I'm studying the Bluetooth Low Energy (BLE) protocol (v4.2), and in particular its security features. I'm trying to understand how the encryption of data transmitted between a mobile App and a BLE device works.

The official documentation (v4.2) specifies the methods to encrypt data, authenticate the devices, generate the keys used in the encryption and pairing phase, etc..

First doubt (I want to be sure to have understood some concepts): all these functions are implemented in the host level, so if I want to encrypt data transmitted between an App (Android) and a BLE device (like a fitness tracker), do I have to implement (or enable) these methods on the BLE device? In this way, the developer should only care about the implementation of these features on the BLE device, since the Android Bluetooth stack just support these features. Am I right? If I'm wrong, what is the right way to implement these features (on both mobile app and BLE device)?

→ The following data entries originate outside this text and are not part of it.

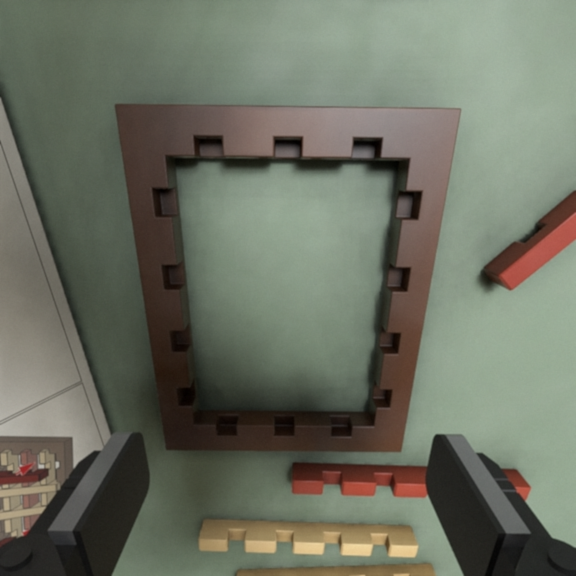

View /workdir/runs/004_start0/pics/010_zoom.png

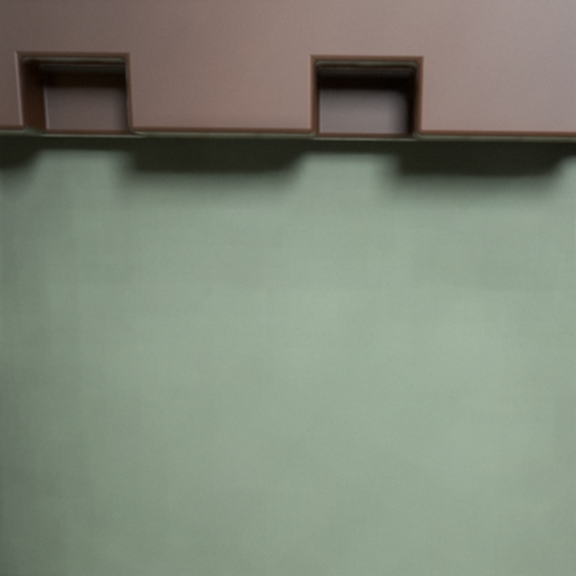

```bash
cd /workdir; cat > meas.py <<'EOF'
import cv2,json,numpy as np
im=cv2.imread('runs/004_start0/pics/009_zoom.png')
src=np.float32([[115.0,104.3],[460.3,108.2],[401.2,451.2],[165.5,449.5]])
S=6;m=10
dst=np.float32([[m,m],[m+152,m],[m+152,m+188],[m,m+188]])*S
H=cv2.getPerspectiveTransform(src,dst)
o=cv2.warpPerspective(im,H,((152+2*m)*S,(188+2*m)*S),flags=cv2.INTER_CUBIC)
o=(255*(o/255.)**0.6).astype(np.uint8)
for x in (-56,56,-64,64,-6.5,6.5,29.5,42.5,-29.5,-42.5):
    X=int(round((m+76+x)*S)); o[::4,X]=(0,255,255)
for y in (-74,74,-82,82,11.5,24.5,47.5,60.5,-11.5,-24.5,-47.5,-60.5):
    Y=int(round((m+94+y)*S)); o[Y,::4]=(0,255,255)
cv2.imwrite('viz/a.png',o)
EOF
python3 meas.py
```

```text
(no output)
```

Second doubt: Why some BLE devices, implement their own cryptography, on top the GATT protocol, instead using the security features provided by the SIG?

Third and last doubt: Are the security features specified by the SIG mandatory or are optional?

As you can see I have some doubts, and maybe some questions could be silly, so if someone could clarify how the security mechanisms (like encryption) can be implemented between an App and a BLE device, and at which levels these features are implemented (OS or application level), I will appreciate a lot.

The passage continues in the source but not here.